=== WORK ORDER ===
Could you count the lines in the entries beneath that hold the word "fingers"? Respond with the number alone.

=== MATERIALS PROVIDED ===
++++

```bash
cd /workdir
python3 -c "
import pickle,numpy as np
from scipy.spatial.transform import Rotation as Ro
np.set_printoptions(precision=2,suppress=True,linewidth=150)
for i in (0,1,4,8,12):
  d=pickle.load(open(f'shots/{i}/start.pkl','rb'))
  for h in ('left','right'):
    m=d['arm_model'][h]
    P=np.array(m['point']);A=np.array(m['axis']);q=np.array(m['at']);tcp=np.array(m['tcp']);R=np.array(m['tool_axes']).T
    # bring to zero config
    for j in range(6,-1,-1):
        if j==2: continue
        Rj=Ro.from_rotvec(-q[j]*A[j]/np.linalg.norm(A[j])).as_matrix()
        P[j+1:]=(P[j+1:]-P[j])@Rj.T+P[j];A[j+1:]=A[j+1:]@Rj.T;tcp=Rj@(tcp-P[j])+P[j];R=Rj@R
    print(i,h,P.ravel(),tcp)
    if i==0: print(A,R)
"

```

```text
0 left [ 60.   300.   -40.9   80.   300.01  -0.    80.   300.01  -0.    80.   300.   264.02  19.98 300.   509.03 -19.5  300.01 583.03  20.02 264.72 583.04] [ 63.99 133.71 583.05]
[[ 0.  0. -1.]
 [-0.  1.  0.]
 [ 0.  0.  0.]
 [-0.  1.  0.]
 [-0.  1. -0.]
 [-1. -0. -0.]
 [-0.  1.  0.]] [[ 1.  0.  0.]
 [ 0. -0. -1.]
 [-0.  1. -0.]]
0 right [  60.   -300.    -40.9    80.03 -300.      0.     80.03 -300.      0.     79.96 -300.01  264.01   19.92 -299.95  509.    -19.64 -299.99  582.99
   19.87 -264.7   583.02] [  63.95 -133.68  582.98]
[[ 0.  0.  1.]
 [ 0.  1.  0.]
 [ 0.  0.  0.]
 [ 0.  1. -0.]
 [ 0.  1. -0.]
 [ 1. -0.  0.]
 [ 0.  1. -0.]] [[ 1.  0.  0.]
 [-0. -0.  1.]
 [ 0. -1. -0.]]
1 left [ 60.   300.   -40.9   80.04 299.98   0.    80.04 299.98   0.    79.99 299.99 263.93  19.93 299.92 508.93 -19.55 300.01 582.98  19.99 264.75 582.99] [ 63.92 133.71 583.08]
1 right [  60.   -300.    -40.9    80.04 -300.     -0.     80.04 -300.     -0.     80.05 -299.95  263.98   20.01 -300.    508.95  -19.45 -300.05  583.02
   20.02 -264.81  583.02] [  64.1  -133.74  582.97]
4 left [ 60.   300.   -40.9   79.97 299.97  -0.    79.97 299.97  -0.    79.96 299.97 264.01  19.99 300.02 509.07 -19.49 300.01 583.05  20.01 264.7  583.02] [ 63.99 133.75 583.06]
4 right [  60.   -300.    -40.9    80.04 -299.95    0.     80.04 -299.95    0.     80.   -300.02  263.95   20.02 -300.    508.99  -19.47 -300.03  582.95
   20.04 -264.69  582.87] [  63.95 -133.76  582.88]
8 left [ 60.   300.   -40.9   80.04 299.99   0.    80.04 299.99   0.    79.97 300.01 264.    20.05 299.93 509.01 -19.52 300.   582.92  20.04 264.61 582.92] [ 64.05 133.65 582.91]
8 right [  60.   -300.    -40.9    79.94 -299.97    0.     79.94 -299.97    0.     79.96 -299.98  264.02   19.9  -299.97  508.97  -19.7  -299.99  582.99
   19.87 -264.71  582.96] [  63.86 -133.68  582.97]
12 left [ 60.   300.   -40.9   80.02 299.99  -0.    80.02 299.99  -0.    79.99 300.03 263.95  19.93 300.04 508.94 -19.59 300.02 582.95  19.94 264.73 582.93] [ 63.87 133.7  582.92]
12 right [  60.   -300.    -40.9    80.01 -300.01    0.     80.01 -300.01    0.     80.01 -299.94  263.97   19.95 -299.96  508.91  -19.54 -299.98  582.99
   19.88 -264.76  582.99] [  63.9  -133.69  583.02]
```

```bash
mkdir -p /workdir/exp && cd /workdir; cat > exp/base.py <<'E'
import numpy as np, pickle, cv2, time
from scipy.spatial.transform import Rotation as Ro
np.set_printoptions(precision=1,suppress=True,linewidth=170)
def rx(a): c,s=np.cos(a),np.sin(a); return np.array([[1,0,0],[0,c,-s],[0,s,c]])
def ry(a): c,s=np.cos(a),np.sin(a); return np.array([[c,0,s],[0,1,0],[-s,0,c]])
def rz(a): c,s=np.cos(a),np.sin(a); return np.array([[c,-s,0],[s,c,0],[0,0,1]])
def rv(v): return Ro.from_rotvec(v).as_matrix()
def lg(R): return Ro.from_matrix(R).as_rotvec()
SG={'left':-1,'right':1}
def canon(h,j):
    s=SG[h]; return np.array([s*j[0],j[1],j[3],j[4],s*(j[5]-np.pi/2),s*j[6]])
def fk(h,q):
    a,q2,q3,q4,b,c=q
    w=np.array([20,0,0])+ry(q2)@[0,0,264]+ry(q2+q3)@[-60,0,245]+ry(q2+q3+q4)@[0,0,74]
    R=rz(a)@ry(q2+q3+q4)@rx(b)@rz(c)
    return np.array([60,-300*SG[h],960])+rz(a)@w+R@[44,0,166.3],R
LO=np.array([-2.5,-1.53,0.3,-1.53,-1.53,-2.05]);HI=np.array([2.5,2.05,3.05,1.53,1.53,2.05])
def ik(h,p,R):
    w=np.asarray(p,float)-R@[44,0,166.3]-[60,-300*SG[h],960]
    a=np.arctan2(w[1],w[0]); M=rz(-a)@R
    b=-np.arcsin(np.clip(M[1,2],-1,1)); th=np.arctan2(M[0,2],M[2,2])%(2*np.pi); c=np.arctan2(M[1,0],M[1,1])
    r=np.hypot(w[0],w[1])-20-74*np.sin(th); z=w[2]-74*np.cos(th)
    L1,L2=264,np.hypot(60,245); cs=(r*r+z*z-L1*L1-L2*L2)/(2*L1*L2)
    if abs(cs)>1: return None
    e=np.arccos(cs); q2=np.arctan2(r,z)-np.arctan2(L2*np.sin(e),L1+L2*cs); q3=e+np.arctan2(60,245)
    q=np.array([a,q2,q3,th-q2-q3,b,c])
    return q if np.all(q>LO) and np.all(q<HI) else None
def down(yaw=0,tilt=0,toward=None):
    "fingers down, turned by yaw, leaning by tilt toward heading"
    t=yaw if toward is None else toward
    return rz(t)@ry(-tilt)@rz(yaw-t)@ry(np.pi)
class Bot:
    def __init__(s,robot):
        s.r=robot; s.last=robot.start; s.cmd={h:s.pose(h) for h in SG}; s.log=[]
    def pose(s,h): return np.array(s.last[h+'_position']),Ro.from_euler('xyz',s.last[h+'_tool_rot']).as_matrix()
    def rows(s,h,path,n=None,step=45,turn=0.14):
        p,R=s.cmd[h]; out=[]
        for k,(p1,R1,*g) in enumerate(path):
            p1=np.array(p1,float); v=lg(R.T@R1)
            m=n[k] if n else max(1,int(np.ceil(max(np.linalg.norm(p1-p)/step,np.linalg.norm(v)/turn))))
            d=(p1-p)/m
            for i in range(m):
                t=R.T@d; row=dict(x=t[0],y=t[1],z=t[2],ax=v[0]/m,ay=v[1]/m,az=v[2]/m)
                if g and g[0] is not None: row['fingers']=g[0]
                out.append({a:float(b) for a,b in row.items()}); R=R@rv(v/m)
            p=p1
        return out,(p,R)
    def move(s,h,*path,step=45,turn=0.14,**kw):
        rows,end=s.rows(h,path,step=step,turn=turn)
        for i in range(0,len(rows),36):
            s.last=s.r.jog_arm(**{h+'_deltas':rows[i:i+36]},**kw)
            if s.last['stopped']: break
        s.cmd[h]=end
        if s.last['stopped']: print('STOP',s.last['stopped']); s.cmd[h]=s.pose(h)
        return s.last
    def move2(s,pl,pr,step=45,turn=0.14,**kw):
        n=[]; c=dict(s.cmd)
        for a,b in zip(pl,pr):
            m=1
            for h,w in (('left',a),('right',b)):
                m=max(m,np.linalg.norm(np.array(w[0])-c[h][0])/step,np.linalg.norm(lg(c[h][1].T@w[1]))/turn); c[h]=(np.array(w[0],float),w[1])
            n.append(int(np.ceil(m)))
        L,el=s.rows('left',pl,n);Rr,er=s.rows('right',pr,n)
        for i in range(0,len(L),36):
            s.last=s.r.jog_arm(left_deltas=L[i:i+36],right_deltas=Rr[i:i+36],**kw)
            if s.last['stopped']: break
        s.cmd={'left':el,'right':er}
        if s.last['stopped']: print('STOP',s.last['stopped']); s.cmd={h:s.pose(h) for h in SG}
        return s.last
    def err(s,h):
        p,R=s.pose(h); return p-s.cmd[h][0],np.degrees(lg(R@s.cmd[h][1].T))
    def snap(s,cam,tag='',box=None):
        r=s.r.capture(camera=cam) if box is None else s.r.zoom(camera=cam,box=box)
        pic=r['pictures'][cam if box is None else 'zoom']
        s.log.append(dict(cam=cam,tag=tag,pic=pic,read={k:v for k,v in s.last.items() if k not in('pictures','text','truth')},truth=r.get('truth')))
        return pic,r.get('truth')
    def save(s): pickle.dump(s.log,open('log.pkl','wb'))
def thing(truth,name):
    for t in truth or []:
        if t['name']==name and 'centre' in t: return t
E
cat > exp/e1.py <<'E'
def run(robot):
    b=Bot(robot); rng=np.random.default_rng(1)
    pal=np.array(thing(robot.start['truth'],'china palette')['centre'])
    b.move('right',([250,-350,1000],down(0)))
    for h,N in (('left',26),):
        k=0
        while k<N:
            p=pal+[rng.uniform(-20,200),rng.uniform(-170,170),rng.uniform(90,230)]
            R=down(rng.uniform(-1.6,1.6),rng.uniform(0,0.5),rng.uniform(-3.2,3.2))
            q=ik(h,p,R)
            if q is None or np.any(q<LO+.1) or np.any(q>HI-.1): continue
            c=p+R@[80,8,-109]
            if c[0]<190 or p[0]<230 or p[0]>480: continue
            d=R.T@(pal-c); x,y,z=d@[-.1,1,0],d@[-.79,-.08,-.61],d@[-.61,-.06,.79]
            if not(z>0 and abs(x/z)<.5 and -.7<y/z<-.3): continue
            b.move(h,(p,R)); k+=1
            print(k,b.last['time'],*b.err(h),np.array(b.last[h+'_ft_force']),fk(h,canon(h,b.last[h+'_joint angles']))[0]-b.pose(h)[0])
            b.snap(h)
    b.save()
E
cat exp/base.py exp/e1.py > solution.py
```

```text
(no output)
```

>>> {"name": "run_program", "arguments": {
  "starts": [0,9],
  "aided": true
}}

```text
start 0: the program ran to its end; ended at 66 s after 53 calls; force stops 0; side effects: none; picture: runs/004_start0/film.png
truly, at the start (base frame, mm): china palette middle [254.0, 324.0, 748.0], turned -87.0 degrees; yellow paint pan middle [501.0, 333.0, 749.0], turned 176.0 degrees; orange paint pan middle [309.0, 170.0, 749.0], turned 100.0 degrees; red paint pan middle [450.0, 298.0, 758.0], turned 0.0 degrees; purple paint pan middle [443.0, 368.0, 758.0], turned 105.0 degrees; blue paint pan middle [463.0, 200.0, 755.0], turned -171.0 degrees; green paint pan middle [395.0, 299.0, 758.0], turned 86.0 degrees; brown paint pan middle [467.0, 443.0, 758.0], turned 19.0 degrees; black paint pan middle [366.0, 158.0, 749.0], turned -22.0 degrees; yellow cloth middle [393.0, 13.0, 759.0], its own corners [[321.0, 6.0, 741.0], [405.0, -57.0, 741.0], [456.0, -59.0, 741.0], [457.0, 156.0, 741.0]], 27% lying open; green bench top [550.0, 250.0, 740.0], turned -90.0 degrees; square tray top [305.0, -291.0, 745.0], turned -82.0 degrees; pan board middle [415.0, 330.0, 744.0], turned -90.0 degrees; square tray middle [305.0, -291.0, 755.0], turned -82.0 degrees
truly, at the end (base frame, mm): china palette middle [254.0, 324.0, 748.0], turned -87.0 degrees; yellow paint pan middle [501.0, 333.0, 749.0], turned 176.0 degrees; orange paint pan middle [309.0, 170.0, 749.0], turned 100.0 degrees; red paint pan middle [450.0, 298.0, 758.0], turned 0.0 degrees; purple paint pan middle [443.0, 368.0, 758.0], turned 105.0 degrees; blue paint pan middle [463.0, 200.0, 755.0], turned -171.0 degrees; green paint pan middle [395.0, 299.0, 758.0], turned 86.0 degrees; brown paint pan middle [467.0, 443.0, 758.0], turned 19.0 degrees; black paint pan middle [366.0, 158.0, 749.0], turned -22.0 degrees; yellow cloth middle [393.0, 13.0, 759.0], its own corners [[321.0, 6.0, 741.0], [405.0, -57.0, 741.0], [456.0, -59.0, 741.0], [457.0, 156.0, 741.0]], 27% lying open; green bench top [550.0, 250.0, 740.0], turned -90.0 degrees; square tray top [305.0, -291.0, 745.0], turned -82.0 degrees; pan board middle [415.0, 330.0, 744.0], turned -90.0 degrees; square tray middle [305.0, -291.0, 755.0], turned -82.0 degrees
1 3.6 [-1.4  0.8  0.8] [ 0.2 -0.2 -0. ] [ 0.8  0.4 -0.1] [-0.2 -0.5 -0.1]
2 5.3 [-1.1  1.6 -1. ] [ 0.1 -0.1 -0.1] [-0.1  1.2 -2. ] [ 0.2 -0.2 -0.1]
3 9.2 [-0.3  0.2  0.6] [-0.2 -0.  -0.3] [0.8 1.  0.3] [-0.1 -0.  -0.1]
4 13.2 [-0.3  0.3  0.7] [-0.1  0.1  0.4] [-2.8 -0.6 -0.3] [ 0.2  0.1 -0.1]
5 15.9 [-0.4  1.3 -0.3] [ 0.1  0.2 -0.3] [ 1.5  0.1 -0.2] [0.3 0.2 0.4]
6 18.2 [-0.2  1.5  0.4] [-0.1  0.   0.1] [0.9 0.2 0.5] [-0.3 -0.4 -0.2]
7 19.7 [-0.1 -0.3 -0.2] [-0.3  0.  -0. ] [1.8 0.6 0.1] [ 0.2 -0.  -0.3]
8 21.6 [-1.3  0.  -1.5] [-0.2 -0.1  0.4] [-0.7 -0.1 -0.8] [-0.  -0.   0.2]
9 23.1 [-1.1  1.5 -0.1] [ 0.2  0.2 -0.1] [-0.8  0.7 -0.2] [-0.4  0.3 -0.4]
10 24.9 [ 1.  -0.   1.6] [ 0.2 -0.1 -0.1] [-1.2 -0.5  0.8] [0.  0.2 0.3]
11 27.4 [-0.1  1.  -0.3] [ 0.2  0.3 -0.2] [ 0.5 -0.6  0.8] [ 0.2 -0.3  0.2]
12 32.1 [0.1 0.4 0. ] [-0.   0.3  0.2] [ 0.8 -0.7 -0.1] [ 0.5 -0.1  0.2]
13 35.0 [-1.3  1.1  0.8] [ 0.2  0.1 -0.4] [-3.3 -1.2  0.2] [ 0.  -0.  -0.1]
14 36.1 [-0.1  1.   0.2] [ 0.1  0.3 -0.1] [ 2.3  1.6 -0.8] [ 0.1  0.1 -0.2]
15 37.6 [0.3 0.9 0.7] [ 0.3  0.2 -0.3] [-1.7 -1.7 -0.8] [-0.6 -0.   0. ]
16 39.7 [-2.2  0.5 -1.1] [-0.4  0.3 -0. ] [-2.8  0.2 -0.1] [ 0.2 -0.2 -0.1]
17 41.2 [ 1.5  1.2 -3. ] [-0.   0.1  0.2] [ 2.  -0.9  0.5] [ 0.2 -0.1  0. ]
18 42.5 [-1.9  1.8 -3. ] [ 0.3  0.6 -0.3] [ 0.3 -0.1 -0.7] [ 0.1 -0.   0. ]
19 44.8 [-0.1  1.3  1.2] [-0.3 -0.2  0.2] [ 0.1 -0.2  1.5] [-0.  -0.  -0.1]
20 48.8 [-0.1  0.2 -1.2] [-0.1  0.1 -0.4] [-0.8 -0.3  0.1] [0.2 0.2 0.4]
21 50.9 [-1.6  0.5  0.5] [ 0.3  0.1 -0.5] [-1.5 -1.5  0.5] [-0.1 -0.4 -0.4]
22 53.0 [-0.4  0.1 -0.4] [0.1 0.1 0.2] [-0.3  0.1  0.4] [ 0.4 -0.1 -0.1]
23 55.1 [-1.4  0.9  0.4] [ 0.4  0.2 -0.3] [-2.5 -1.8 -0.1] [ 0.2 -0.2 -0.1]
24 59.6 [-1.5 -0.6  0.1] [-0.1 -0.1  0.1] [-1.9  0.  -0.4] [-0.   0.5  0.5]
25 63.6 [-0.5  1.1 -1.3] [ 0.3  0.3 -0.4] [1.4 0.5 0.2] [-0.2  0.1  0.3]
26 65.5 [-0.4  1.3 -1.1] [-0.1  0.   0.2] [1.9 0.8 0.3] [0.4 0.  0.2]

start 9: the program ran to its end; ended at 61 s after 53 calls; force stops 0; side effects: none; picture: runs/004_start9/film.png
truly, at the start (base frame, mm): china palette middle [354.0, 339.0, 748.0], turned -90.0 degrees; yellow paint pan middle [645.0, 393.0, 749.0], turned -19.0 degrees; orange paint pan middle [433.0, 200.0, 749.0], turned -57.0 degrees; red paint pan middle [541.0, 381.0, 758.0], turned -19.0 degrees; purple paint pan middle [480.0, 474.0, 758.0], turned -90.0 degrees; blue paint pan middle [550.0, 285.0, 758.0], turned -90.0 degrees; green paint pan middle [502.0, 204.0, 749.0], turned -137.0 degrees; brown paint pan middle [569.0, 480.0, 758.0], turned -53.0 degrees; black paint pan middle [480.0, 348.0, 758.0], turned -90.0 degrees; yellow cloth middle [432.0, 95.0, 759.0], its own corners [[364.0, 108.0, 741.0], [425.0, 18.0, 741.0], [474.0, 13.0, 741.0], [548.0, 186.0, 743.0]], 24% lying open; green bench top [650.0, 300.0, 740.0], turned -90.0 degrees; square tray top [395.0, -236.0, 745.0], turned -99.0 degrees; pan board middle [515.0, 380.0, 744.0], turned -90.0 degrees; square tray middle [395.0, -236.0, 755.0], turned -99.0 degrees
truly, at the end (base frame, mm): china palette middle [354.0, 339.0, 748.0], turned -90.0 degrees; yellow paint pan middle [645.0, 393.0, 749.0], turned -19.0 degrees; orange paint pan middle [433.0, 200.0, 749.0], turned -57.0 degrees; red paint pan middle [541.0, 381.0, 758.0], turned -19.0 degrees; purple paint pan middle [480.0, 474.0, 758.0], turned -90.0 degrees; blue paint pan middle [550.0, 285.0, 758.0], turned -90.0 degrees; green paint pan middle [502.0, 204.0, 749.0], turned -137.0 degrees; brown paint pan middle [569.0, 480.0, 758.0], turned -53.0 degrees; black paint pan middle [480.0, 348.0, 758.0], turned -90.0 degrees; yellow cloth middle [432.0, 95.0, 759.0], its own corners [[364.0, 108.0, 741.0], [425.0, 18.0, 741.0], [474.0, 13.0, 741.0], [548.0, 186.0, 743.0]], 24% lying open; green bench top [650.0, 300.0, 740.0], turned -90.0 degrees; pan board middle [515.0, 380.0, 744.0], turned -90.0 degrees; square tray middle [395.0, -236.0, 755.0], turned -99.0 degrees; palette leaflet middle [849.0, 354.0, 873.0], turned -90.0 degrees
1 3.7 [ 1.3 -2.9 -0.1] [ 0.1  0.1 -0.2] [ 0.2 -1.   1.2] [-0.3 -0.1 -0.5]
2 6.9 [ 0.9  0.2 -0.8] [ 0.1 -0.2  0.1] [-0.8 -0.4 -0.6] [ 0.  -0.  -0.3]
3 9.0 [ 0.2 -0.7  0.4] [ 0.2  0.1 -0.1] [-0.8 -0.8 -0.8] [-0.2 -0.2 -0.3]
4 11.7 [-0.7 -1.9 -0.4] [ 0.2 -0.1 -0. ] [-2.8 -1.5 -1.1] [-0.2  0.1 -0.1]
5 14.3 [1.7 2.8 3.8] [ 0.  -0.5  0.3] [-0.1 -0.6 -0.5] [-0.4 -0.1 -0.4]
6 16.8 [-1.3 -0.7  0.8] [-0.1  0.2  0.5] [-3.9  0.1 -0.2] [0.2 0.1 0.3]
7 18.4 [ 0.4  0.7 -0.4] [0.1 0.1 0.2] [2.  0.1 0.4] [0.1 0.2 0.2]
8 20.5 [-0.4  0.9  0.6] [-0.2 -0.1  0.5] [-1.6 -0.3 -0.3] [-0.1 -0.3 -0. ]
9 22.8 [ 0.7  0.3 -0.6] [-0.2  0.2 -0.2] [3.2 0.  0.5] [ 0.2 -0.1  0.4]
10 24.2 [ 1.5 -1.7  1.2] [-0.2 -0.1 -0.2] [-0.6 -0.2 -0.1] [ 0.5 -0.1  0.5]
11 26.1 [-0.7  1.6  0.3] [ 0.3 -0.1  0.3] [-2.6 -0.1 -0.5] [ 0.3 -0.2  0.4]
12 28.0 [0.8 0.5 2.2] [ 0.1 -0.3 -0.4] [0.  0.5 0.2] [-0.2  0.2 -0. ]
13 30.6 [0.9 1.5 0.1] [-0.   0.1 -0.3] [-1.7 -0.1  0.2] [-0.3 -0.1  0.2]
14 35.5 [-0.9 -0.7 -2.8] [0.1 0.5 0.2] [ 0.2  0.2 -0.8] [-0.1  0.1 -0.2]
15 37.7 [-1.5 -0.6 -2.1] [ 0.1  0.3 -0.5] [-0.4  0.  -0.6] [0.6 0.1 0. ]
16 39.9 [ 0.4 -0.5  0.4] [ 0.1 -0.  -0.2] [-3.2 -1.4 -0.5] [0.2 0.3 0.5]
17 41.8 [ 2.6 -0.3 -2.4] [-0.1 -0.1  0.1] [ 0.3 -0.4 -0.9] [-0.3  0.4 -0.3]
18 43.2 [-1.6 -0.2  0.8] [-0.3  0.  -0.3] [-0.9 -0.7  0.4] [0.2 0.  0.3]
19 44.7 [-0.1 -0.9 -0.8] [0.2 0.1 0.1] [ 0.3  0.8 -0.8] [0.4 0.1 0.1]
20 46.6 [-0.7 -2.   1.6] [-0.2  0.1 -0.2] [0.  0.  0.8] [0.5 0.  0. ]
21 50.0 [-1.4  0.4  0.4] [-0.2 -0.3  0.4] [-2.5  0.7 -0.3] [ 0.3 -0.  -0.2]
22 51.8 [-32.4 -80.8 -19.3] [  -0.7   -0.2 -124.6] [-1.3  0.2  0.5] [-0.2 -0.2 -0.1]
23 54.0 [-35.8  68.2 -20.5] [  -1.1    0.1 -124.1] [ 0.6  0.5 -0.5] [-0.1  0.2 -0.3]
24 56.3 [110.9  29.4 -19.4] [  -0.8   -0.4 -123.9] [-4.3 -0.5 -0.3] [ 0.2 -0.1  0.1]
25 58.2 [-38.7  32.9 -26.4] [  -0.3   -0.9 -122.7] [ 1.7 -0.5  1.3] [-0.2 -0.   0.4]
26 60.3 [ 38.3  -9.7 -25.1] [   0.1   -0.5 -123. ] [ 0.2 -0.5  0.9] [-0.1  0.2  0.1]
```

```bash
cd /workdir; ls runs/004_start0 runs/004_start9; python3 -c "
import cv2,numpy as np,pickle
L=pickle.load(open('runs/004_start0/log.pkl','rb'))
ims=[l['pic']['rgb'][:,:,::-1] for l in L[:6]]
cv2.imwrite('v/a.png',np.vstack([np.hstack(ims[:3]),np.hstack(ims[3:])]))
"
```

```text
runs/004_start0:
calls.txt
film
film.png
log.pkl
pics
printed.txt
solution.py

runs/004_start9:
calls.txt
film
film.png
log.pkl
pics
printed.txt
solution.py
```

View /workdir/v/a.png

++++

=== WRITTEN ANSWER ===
2